これを自分で調査するには相当な時間がかかりますが、数秒で回答が来ます。これがAI活用の大きな魅力です。
自分の頭で考えることで、さらに発想を広げよう!
ただし、生成AI君に頼るのはここまでで、この先は自分自身の頭脳に頼りましょう。具体的には、以下のステップで進めていきます。
◆発想を広げるステップ
- 注目ポイントをピックアップ
- AIから得られた情報の中から、特に気になるトピックを選びます。
- 未来のシナリオを描く
- 1を発案の刺激材料として選んだ要素を組み合わせ、「こうなったら面白い」「実現できたら役立つ」といった、みなさんが未来で実現してほしいシナリオ(ストーリー)をイメージします。
- その企業における実現可能性を探る
- 2のシナリオを元に、その会社の立場であったら、それをどのように実現できそうかを発案します。
たとえば、『社会』の「高齢化」や「健康志向」に注目し、またA社の強みの『技術』の「AI」「IoT」「ビッグデータ解析」などに注目してみます。ここでは事業分野を『医療・介護分野』に絞って「新結合」のアイデアを発案してみます。つまり、AI・IoT・ビッグデータ解析×医療・介護分野という組み合わせです。
「遠隔医療」や「介護ロボット」といった事業可能性は、すでに報道などで多くの方が目にしたことがあるかもしれません。そこで、今回はそれ以外の新規性を意識してみます。

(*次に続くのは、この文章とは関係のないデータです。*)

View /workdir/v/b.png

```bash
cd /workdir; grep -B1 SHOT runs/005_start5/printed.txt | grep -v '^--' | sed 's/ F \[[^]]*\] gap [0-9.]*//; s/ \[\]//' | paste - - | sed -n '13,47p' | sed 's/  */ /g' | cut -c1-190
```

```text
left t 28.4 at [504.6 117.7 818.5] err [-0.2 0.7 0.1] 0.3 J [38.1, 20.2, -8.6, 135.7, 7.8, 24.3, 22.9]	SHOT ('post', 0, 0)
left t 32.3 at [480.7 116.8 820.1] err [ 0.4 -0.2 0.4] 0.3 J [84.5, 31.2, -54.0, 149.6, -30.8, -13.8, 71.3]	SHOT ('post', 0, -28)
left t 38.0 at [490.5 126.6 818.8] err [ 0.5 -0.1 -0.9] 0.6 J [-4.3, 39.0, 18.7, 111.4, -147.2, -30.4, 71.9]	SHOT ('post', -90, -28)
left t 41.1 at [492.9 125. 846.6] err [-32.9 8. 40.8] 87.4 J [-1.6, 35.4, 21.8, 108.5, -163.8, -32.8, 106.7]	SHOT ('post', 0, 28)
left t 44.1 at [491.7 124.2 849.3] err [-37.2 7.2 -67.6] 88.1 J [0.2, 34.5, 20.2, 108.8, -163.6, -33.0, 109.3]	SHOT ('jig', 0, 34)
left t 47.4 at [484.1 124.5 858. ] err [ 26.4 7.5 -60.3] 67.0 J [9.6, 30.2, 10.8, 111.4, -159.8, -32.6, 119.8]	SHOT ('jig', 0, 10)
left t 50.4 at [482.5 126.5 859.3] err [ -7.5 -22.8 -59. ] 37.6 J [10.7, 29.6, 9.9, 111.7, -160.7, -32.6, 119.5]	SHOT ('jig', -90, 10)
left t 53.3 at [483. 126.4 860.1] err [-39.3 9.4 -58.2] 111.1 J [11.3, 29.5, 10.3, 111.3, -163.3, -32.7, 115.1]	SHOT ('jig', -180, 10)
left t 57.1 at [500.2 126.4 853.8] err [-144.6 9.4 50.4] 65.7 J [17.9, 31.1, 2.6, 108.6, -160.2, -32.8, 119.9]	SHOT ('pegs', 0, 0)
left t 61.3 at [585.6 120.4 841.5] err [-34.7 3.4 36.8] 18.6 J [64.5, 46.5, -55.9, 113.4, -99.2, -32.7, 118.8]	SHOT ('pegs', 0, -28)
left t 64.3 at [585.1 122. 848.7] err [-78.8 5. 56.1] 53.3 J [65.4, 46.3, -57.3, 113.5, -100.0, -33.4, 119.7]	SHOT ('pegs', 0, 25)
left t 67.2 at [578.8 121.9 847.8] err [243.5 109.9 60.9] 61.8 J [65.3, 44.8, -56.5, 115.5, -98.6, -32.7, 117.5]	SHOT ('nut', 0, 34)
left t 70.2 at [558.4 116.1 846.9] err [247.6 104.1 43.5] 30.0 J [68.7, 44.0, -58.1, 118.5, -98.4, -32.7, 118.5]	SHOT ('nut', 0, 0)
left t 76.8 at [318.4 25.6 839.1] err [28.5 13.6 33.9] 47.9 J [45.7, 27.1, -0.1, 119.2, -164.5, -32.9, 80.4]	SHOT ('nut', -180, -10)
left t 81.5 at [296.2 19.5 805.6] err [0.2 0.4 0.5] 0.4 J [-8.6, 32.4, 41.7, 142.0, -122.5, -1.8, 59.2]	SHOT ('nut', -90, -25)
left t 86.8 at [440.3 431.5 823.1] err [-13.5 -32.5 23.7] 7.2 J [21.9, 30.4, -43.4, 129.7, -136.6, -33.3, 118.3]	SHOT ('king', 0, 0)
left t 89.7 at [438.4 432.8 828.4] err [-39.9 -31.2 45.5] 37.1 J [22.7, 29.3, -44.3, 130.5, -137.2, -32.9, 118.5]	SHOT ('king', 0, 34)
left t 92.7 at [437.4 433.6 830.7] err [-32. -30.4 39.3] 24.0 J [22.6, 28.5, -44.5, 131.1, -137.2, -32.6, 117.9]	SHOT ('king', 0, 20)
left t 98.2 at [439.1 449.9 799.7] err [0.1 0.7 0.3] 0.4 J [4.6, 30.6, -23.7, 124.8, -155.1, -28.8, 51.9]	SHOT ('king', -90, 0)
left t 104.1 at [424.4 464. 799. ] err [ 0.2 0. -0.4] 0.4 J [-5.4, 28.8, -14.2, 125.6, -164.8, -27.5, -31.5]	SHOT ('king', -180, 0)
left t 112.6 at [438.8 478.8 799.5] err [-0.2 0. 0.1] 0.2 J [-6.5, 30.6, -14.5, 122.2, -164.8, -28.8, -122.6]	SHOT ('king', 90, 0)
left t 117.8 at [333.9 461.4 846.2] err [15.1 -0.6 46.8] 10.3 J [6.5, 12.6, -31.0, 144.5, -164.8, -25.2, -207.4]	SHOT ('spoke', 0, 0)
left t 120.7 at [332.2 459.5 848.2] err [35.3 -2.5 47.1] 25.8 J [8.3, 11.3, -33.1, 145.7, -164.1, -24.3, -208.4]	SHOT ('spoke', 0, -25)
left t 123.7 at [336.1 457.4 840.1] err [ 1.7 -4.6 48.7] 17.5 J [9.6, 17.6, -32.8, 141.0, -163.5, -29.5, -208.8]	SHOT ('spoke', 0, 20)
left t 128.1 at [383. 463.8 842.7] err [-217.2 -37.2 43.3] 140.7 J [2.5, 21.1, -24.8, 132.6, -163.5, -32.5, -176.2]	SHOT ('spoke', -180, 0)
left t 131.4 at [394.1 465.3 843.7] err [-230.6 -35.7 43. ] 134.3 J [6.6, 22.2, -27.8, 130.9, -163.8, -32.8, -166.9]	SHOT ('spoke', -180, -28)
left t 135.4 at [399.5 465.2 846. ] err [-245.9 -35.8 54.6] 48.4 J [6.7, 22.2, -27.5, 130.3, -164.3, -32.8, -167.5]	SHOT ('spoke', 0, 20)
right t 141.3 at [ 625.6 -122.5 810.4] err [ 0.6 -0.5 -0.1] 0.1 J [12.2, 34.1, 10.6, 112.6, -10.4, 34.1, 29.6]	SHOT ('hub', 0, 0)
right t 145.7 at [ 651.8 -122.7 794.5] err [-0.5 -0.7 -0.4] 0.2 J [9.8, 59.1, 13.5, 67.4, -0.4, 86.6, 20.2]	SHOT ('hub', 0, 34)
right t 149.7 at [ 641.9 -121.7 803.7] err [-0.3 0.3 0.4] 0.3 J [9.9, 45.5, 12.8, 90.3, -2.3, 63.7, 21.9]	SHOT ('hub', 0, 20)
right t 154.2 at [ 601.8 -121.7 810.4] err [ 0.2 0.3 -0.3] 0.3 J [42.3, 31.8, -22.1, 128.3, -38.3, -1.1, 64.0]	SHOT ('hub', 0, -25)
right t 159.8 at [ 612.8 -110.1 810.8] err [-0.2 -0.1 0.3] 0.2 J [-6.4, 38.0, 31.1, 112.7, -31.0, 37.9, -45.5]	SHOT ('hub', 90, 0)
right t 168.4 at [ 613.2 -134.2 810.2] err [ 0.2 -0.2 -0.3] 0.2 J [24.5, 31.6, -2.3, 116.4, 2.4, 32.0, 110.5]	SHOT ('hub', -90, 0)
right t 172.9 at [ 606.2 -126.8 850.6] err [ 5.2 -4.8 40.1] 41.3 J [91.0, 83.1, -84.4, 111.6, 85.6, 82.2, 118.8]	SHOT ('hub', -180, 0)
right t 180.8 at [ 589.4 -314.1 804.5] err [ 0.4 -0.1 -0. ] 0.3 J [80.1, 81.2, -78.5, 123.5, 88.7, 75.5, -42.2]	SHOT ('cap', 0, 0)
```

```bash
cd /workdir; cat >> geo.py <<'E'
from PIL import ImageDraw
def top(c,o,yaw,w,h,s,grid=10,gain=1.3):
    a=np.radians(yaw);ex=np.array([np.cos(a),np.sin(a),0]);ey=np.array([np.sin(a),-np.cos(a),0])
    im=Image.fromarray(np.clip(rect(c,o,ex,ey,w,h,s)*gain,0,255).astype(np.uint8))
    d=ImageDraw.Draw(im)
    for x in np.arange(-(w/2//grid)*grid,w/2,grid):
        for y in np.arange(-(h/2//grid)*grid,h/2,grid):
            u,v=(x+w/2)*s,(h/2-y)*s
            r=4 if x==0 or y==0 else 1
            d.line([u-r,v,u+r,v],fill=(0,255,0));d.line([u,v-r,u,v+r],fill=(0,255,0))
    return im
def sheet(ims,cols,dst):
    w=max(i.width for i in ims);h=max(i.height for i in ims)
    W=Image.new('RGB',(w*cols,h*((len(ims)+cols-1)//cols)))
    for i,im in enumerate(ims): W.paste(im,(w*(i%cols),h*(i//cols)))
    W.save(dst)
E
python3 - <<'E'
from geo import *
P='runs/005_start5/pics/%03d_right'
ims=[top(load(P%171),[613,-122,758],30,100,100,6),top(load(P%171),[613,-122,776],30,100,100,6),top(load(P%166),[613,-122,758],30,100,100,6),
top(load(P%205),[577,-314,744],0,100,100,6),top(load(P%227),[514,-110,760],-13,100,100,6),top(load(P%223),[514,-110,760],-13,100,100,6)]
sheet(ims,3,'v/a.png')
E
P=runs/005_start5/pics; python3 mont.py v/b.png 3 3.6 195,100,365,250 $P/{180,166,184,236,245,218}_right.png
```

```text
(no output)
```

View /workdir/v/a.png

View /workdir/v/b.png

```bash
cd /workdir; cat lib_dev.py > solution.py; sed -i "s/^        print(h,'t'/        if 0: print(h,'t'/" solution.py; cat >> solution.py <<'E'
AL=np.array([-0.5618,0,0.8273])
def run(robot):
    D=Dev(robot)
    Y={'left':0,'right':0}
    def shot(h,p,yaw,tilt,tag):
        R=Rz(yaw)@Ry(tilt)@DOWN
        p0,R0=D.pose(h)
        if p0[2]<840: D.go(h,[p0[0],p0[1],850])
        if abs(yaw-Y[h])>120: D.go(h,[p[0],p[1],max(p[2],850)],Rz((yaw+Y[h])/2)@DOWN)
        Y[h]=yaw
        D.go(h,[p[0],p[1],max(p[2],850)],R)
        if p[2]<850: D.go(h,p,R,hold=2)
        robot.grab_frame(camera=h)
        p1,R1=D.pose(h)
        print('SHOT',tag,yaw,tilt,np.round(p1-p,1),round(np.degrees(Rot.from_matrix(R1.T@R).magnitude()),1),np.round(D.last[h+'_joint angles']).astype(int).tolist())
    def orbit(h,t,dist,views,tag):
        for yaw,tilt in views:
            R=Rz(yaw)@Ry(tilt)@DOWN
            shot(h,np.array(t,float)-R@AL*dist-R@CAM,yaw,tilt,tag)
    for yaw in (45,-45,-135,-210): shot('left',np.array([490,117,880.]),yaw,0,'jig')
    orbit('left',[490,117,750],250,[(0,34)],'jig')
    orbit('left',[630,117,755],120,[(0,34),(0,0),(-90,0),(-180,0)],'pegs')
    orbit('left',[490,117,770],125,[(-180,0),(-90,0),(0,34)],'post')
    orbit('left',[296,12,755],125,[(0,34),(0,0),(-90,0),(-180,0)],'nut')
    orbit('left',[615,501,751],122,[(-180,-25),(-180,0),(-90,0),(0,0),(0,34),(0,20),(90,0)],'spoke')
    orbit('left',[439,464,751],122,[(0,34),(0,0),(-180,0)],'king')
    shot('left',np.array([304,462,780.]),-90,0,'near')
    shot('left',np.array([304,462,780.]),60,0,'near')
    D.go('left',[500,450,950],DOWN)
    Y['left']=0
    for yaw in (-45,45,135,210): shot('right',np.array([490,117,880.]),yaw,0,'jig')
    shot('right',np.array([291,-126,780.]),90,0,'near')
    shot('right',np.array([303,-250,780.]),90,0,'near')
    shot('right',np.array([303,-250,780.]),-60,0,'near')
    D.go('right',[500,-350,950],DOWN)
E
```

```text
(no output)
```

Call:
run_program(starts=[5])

例えば、A社が今後の経営戦略として「インフラ化」や「プラットフォーム化」を目指していると仮定してみます。その方向性に沿ったアイデアを発案してみましょう。
例えば、
・高齢者のデータを一元管理する総合プラットフォーム
病歴、服薬状況、バイタル情報など、個々の高齢者のデータを一元管理する仕組み
・パーソナライズド・メディケーション・プラットフォーム
高齢者の健康状態や生活習慣に合わせた服薬プランの推奨、認知症兆候診断による予防プランの提供、記憶力や認識機能を維持・向上させるトレーニングプログラムを提供する仕組み
などはいかがでしょうか。
これらは既存のコンセプトをベースにしていますが、A社ならではの技術やリソースを活かすことで、10年後のニーズに対応できるA社らしい新しい価値を生み出すアイデアを創出できます。
発案訓練の相手として生成AIを活用しよう!
このように、机上での発案訓練の相手(みなさんの秘書)として、生成AI君は頼もしい存在ですので、思い切って仲良くなってみませんか。情報収集のスピードや網羅性はもちろんのこと、柔軟な視点で新しい切り口を提案してくれるため、イノベーション発想の初期段階で大いに役立ちます。
まずは、気軽に「こんなこともできる?」と試してみるところから始めてみましょう。あなたの次のイノベーションが、そこから生まれるかもしれません。
※注意点 : 生成AIは万能ではありません。既存の情報のなかには信頼性の確度の低いものが含まれるため、回答の中には疑問符がつくものもあります。あくまでも最終判断はご自身で行うようにお願いします。また、機密情報や個人情報などを入力する事も避けた方が良いでしょう。